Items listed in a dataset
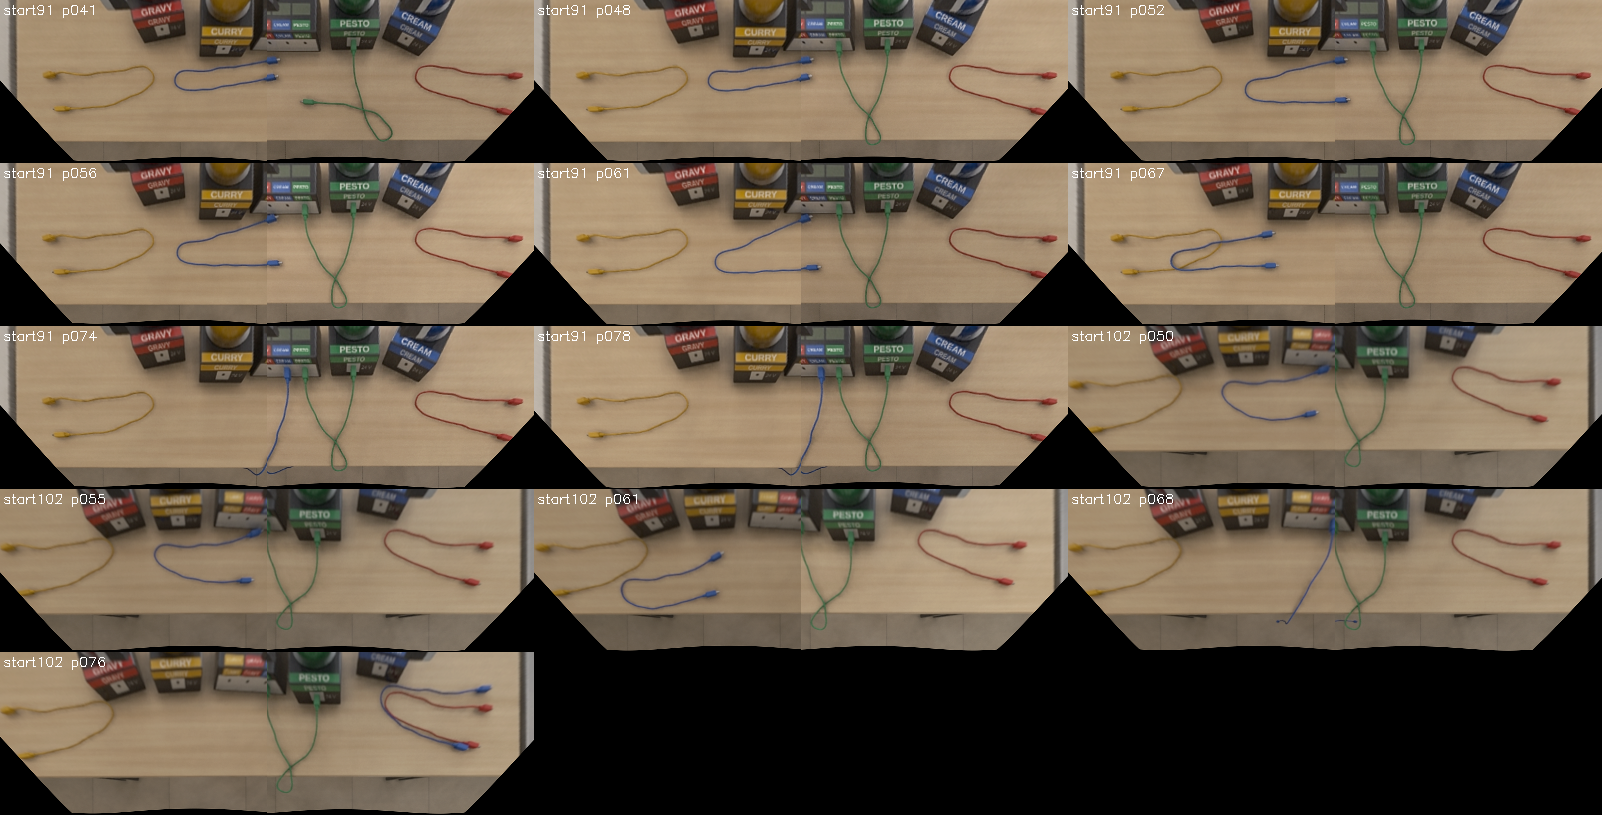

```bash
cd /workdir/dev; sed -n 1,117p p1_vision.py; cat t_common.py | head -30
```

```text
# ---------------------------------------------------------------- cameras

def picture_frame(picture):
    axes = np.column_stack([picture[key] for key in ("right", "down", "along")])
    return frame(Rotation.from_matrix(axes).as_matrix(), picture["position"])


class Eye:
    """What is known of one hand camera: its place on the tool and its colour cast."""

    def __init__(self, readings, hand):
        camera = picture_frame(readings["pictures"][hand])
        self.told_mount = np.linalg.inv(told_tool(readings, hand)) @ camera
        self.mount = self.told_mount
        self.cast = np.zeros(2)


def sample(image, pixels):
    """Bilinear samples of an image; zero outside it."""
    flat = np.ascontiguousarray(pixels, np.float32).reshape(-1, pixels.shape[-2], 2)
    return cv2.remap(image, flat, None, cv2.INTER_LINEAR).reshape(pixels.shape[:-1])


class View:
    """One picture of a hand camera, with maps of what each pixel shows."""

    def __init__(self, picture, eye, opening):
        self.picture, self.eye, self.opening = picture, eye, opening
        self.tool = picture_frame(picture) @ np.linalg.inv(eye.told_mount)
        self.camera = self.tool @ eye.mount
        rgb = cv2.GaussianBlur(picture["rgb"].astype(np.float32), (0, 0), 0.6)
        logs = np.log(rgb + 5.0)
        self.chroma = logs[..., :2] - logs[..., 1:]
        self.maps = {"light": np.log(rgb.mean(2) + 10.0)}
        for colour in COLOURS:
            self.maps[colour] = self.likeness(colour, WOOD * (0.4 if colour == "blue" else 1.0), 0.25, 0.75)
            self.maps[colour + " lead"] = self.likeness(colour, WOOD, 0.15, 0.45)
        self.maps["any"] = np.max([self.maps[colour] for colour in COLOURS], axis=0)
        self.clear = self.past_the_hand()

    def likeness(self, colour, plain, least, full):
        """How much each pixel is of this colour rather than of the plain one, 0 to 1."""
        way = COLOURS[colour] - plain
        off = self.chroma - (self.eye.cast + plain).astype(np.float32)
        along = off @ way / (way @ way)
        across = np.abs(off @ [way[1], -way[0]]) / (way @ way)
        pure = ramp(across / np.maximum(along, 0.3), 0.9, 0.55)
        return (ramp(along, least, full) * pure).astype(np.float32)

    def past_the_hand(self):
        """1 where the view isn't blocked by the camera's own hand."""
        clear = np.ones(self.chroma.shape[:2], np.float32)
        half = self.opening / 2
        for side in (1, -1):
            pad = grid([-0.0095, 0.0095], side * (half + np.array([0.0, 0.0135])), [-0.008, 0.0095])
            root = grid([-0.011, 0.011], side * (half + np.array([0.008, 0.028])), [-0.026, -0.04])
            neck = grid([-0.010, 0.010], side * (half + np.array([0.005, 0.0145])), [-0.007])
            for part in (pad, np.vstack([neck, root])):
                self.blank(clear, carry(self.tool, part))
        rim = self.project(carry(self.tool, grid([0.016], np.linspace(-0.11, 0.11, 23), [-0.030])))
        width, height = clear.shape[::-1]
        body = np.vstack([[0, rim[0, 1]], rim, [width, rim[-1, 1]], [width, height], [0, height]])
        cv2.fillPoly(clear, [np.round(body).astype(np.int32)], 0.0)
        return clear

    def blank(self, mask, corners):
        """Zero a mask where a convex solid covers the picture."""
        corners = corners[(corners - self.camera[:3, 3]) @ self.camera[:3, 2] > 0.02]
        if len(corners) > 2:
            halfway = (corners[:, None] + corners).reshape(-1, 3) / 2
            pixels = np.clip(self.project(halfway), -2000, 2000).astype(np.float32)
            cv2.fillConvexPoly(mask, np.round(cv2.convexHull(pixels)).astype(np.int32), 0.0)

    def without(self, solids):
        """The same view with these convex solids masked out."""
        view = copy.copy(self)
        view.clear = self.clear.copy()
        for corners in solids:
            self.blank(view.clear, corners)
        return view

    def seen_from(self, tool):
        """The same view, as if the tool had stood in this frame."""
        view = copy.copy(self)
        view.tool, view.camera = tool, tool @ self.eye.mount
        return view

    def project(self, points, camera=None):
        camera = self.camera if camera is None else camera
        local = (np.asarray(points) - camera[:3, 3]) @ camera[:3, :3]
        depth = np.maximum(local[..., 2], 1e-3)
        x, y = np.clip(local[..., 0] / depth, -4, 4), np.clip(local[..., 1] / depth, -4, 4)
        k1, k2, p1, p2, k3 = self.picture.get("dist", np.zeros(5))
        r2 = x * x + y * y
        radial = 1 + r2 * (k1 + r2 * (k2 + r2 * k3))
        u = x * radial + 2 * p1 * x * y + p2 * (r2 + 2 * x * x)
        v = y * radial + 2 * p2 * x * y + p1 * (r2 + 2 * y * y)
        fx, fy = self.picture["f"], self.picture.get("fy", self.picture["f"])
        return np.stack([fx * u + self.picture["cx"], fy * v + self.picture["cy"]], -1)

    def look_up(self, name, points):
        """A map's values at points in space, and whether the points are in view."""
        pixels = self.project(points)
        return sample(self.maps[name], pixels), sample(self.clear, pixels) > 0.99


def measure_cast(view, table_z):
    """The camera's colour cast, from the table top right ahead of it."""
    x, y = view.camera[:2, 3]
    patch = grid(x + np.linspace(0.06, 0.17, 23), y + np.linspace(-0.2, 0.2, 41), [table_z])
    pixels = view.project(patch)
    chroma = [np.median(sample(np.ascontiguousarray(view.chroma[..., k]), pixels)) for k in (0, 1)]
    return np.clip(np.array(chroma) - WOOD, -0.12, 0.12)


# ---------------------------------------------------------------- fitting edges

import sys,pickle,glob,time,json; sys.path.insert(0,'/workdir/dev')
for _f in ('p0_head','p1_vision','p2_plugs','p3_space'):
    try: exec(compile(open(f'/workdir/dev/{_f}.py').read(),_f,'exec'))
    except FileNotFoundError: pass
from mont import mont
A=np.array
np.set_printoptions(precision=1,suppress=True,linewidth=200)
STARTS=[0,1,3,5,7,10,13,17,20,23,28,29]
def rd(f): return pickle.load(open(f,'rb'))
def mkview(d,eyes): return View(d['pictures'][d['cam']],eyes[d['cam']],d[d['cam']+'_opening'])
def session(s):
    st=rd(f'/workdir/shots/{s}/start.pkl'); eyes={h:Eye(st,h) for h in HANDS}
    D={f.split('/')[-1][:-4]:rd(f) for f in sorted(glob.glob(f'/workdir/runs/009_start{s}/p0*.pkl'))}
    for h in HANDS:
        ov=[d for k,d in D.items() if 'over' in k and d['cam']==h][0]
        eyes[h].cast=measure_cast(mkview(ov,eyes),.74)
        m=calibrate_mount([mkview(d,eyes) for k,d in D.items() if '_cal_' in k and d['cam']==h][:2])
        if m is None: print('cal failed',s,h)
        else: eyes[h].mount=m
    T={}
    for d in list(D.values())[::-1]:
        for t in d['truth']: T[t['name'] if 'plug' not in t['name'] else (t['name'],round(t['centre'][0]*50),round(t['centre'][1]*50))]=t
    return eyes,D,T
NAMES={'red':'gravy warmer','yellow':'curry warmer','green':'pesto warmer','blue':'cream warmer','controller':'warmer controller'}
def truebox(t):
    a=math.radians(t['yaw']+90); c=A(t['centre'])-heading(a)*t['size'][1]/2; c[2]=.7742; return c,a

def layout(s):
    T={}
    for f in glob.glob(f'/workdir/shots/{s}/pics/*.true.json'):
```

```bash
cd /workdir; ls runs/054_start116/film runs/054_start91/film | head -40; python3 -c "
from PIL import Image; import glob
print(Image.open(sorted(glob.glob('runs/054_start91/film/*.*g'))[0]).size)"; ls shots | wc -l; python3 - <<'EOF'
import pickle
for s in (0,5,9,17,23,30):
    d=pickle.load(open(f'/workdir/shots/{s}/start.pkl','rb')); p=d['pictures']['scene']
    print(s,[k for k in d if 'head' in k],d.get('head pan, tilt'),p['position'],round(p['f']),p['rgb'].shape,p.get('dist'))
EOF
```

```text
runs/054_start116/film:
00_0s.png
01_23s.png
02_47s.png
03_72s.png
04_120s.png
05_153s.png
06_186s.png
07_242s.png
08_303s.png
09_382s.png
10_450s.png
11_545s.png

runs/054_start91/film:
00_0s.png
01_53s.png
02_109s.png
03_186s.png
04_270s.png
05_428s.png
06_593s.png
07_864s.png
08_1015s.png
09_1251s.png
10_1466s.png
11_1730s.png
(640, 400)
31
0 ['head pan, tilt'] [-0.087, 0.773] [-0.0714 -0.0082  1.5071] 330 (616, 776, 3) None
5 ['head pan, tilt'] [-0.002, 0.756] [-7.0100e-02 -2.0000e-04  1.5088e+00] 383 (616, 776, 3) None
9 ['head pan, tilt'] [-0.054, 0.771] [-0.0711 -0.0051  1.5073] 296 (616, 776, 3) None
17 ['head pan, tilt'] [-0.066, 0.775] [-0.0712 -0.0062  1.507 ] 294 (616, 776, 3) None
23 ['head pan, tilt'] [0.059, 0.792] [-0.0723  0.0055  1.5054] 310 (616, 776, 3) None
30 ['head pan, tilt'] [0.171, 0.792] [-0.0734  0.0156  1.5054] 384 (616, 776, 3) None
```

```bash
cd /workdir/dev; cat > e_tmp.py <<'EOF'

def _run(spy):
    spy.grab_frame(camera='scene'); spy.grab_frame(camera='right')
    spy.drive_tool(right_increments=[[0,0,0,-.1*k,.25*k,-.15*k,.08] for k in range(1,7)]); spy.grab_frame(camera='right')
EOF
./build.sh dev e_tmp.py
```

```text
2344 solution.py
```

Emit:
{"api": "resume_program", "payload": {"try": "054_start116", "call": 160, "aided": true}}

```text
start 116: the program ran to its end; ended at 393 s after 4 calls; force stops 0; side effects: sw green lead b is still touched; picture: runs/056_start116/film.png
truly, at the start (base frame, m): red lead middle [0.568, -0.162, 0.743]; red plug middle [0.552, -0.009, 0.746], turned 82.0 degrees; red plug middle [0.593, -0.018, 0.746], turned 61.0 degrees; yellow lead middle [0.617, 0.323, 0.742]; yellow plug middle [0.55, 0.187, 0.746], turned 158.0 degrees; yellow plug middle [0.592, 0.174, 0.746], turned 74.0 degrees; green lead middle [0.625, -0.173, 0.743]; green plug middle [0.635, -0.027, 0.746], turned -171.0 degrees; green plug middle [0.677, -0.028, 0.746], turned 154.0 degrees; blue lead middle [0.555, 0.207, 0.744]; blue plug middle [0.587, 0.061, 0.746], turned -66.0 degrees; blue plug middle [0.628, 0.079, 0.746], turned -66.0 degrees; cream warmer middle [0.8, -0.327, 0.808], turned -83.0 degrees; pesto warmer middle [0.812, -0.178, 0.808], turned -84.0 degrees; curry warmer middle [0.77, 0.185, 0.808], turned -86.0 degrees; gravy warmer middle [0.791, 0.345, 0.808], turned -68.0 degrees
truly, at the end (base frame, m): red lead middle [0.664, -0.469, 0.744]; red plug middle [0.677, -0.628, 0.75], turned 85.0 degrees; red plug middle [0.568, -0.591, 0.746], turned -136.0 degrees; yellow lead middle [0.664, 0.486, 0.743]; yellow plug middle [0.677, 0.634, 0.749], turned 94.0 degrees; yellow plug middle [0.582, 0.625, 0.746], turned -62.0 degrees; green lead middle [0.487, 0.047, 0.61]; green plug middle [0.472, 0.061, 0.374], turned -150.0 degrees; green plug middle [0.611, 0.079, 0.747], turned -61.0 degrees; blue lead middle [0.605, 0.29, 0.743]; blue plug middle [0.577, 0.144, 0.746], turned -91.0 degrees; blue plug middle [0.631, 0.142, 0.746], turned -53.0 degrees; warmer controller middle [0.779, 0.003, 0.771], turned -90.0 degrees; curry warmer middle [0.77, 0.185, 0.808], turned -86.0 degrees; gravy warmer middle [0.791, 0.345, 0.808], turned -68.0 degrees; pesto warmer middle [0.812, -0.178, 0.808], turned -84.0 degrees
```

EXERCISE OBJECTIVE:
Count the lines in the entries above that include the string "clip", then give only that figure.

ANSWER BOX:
3